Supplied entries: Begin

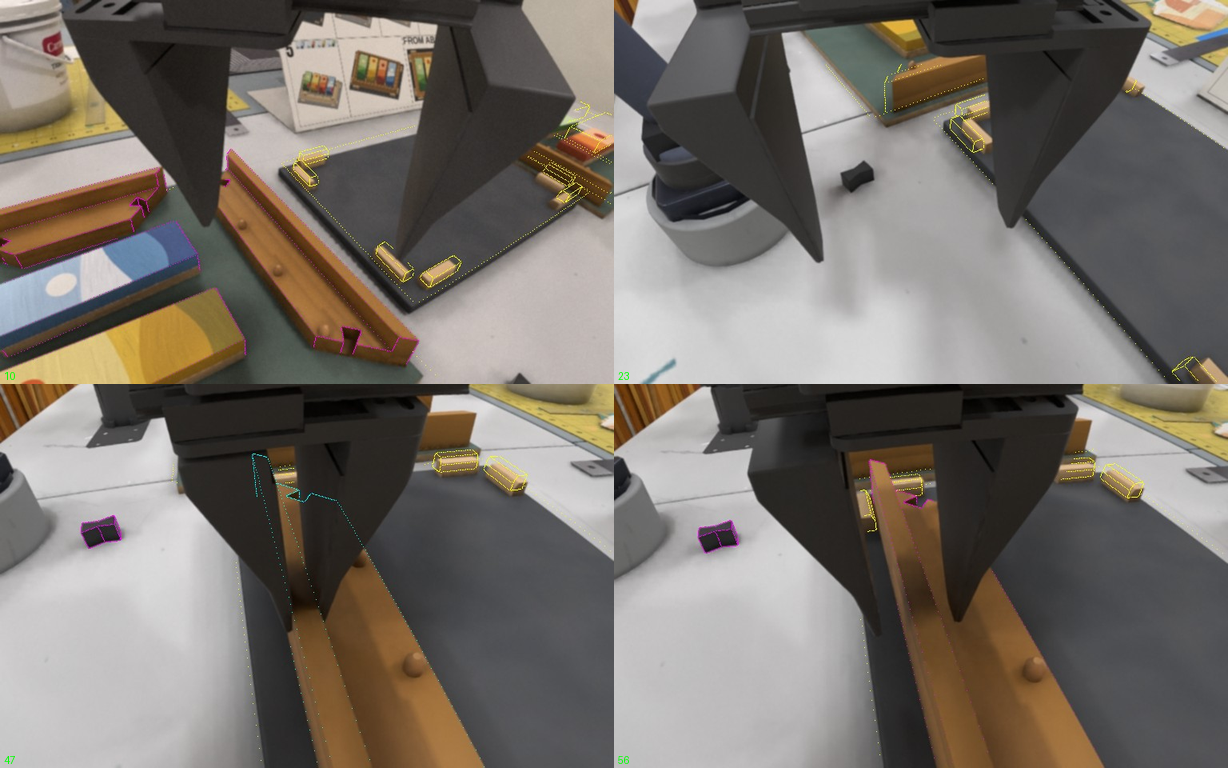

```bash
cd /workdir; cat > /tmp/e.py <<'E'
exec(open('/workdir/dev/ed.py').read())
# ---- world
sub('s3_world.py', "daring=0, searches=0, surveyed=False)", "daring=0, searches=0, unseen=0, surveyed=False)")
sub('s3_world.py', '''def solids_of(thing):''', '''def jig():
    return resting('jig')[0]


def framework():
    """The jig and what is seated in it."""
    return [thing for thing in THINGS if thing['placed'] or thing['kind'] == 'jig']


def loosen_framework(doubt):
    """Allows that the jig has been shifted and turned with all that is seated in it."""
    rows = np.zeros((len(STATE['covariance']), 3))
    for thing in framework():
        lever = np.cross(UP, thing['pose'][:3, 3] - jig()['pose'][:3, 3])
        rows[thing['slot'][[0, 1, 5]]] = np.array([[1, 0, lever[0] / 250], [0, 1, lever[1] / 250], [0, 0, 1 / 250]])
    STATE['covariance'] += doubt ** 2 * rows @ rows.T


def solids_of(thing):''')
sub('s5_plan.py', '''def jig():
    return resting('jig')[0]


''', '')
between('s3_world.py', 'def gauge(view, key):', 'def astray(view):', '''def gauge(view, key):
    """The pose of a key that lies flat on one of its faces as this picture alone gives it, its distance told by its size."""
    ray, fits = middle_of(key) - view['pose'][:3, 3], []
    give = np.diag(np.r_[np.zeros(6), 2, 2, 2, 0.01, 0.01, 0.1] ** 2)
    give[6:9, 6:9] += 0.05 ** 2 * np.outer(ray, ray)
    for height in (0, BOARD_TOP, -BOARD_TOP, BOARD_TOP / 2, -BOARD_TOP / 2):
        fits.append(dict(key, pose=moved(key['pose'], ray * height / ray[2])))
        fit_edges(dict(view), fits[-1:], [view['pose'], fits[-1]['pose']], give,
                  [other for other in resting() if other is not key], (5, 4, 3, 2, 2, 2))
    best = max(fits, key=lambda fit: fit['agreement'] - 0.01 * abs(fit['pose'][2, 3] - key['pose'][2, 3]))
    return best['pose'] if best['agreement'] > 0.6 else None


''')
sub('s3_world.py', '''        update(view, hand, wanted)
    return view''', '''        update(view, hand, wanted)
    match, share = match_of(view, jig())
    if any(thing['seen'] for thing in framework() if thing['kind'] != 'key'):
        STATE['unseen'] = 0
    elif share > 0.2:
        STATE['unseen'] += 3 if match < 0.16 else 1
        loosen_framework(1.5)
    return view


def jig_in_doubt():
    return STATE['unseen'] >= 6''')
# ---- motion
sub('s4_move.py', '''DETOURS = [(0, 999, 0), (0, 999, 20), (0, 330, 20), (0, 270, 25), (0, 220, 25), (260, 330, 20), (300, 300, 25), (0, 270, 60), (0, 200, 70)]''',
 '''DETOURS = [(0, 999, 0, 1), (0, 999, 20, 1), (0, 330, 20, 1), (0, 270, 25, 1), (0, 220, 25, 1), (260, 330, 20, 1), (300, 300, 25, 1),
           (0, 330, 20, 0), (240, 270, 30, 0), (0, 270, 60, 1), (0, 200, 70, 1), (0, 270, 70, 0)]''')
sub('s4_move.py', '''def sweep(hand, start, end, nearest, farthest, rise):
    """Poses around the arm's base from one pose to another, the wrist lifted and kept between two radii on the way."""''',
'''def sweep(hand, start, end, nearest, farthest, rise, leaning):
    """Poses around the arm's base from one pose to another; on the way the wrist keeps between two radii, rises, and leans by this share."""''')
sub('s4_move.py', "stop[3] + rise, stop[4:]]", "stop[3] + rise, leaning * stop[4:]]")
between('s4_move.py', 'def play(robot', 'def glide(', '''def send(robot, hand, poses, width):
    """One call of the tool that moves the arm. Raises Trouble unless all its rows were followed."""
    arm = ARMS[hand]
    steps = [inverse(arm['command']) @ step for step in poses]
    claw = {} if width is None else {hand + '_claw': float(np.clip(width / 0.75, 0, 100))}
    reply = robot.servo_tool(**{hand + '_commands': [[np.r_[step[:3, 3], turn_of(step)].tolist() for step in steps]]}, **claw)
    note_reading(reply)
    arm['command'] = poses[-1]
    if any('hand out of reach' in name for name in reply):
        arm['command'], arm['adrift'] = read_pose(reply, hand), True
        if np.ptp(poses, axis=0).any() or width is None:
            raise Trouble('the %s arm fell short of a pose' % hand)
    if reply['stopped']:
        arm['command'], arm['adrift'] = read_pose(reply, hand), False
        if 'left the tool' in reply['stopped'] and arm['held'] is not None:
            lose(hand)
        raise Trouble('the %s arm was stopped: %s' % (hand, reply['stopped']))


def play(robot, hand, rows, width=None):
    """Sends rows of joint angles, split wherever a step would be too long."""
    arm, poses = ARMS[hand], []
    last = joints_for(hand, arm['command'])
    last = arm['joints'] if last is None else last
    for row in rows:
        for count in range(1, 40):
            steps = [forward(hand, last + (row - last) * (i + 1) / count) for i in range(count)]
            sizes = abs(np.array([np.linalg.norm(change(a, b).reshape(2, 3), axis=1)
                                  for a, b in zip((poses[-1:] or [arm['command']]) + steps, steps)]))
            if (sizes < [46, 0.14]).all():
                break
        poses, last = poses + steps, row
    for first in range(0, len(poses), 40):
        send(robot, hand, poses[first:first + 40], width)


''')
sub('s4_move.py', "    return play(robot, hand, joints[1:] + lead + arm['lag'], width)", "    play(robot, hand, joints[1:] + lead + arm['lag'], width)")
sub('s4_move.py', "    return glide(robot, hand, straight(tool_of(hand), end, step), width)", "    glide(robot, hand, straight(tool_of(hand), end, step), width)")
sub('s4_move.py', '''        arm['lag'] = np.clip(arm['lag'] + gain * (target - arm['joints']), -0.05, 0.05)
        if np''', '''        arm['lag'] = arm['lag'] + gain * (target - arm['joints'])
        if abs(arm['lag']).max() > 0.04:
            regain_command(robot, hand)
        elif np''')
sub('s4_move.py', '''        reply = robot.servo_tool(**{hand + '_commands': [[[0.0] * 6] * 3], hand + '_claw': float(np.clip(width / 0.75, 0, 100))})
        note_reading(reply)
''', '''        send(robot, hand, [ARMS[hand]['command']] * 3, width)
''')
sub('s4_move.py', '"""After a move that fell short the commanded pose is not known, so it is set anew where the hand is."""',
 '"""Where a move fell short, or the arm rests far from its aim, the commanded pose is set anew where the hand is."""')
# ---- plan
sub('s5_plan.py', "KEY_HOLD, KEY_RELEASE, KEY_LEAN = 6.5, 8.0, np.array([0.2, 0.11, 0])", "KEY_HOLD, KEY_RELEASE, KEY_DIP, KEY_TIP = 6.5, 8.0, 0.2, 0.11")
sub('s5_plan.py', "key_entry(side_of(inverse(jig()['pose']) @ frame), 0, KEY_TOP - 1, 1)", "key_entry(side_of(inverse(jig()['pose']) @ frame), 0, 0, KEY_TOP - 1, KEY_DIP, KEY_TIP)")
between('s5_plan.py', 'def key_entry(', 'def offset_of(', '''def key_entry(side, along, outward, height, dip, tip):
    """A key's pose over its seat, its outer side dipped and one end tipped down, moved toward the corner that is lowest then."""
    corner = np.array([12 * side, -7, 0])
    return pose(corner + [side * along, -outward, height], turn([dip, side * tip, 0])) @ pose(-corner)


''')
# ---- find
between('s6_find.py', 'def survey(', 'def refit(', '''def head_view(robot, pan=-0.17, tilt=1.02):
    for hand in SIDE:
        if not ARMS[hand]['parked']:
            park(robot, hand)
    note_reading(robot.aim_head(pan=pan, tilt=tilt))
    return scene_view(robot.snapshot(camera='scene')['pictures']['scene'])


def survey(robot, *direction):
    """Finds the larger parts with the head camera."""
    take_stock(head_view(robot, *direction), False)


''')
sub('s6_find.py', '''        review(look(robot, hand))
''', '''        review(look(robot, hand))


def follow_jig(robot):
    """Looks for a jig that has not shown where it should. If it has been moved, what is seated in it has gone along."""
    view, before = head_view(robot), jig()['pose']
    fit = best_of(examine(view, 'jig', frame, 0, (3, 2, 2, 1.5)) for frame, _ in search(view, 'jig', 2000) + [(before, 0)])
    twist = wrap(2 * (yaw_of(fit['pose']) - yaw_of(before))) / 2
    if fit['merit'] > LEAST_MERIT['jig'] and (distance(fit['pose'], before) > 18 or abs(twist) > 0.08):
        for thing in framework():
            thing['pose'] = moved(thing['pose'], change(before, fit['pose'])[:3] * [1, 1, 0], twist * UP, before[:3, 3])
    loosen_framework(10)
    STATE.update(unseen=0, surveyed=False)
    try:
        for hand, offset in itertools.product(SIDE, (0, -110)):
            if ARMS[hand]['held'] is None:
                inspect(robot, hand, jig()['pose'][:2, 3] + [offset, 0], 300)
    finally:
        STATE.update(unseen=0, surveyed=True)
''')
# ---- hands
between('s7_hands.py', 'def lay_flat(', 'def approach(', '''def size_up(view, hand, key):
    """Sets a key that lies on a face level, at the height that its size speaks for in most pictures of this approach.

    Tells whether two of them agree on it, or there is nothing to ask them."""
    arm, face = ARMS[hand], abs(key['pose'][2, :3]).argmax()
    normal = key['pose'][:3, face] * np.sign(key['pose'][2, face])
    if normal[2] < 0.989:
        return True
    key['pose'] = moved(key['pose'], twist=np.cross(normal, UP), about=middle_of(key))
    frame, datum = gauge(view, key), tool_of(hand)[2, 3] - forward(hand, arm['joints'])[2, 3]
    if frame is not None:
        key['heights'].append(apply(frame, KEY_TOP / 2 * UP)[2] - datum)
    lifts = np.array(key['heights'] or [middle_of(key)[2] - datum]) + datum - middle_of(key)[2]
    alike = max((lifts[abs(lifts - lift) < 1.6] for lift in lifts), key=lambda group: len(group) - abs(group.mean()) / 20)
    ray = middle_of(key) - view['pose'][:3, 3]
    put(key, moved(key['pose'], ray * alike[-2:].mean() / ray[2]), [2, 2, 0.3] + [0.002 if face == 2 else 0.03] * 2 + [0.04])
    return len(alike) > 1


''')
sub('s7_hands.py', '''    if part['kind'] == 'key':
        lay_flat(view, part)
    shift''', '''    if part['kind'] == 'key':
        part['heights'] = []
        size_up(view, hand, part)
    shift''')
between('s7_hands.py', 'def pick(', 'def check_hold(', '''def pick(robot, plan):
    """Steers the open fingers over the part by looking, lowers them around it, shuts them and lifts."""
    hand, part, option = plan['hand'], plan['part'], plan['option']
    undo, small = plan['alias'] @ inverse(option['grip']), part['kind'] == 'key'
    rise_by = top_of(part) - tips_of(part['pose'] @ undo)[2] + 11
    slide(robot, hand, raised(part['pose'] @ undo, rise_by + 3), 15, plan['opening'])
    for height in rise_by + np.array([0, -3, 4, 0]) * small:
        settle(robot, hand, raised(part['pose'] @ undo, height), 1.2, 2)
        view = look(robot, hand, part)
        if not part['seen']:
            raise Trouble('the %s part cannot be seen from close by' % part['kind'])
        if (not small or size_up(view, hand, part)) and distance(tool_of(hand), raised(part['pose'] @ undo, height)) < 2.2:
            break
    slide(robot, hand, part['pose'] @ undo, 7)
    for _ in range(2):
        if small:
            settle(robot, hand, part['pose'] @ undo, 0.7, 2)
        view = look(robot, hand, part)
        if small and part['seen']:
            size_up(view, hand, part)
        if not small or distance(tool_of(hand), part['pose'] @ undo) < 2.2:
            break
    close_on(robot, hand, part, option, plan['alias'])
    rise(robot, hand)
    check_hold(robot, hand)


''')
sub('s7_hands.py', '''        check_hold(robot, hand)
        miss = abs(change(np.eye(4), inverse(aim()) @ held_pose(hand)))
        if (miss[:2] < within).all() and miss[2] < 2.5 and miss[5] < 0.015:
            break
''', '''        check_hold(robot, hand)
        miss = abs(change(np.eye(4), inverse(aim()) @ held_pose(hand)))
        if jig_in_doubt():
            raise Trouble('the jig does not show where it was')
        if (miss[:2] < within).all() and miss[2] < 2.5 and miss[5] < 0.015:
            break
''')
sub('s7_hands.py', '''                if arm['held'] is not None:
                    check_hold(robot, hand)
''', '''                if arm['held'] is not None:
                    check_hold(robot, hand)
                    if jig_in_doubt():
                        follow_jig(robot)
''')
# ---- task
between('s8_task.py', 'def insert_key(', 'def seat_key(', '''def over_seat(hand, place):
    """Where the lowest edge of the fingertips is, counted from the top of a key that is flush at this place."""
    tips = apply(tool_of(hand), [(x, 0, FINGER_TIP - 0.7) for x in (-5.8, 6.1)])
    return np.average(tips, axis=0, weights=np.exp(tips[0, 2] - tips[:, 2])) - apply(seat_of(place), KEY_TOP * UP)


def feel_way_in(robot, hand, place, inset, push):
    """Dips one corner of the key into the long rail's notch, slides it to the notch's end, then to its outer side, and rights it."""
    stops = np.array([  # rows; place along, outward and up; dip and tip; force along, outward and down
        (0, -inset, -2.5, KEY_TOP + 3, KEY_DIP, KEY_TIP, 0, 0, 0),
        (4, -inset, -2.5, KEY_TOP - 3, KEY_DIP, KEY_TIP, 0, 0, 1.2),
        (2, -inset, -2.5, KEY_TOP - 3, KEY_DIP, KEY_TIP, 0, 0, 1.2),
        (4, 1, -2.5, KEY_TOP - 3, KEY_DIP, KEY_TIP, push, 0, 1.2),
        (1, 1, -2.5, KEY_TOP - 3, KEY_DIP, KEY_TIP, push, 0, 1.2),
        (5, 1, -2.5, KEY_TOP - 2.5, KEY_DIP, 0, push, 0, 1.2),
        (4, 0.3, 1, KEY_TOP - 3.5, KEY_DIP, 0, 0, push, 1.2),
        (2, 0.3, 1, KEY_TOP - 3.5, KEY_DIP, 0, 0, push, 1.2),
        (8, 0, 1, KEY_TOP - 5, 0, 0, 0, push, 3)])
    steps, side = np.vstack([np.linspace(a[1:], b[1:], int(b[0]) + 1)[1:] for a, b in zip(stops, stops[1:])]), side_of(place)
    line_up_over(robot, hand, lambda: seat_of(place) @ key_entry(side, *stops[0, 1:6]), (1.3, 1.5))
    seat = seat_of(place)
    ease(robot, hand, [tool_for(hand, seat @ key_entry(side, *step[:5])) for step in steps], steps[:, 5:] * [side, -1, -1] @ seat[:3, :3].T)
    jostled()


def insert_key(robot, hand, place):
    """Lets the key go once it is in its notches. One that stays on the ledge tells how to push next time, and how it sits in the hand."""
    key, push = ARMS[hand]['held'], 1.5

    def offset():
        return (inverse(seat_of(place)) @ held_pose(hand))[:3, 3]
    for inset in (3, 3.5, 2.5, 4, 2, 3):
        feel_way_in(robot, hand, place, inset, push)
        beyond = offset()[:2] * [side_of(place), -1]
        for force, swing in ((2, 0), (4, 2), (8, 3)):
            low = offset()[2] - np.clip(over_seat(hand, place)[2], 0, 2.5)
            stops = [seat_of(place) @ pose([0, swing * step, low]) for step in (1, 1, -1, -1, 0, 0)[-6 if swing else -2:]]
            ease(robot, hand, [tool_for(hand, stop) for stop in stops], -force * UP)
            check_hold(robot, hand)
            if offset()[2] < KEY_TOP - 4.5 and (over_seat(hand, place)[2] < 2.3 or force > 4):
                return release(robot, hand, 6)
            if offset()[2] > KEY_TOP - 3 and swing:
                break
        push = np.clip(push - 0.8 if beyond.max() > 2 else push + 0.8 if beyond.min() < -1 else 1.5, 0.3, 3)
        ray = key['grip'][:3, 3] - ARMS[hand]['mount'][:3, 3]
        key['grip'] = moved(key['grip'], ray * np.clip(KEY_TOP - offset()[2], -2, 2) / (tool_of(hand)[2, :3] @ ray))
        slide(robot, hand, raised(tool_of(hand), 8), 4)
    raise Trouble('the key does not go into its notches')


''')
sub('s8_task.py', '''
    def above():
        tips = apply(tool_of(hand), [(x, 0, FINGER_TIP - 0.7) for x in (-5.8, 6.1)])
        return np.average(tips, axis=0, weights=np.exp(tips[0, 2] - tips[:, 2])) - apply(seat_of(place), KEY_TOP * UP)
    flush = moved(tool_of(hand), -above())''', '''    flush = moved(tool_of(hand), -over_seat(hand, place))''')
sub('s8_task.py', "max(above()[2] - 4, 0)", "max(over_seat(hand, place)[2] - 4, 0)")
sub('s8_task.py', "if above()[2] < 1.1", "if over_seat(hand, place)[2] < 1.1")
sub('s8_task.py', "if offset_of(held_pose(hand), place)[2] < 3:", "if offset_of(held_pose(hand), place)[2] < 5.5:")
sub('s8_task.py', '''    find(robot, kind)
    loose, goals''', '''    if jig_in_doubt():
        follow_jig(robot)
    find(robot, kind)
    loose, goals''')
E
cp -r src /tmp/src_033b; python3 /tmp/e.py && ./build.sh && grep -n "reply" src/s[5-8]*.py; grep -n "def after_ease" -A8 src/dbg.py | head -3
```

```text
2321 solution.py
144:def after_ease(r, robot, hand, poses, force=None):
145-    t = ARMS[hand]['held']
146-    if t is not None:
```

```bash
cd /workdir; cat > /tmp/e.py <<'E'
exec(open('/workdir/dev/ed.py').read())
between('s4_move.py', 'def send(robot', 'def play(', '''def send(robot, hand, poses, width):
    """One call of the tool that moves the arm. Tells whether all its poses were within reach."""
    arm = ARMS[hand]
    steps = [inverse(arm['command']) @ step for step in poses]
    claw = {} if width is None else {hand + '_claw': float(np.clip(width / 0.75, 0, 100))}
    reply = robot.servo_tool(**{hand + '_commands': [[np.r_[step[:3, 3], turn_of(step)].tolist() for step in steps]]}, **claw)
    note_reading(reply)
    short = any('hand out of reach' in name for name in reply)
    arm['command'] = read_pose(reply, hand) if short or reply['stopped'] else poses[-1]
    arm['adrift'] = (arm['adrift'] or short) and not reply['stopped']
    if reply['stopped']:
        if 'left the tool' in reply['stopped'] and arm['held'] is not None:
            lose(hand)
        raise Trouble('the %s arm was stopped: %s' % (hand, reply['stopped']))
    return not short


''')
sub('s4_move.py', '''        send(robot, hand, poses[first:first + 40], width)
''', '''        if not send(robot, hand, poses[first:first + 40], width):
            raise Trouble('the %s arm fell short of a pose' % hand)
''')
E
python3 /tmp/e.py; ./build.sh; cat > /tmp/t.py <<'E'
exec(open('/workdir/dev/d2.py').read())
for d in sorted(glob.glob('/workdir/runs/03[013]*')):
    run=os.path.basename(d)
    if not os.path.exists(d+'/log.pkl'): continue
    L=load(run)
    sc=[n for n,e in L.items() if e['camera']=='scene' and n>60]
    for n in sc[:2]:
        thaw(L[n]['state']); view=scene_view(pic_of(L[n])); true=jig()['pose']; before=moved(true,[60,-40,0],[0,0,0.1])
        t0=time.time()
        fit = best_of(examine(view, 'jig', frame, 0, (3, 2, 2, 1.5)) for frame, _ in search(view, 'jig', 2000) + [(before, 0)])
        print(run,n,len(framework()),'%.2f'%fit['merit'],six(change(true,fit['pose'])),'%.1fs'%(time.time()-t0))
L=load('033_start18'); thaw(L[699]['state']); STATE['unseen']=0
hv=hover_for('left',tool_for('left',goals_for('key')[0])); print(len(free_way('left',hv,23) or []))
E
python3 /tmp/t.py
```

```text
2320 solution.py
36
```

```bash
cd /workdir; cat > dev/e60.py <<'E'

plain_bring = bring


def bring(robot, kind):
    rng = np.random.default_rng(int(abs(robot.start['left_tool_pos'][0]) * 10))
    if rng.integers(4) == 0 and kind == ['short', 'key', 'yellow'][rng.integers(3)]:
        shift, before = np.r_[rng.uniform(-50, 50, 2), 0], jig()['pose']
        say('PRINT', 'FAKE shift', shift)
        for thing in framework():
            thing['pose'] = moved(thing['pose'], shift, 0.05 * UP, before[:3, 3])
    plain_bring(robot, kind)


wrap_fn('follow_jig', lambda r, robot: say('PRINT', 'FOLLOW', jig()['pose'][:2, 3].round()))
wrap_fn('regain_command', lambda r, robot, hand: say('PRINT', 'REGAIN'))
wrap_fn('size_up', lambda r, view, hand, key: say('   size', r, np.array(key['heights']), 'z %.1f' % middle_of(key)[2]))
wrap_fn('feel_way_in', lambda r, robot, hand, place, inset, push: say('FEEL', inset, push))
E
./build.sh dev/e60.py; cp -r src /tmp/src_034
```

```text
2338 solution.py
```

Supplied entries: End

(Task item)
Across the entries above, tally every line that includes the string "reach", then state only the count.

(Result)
3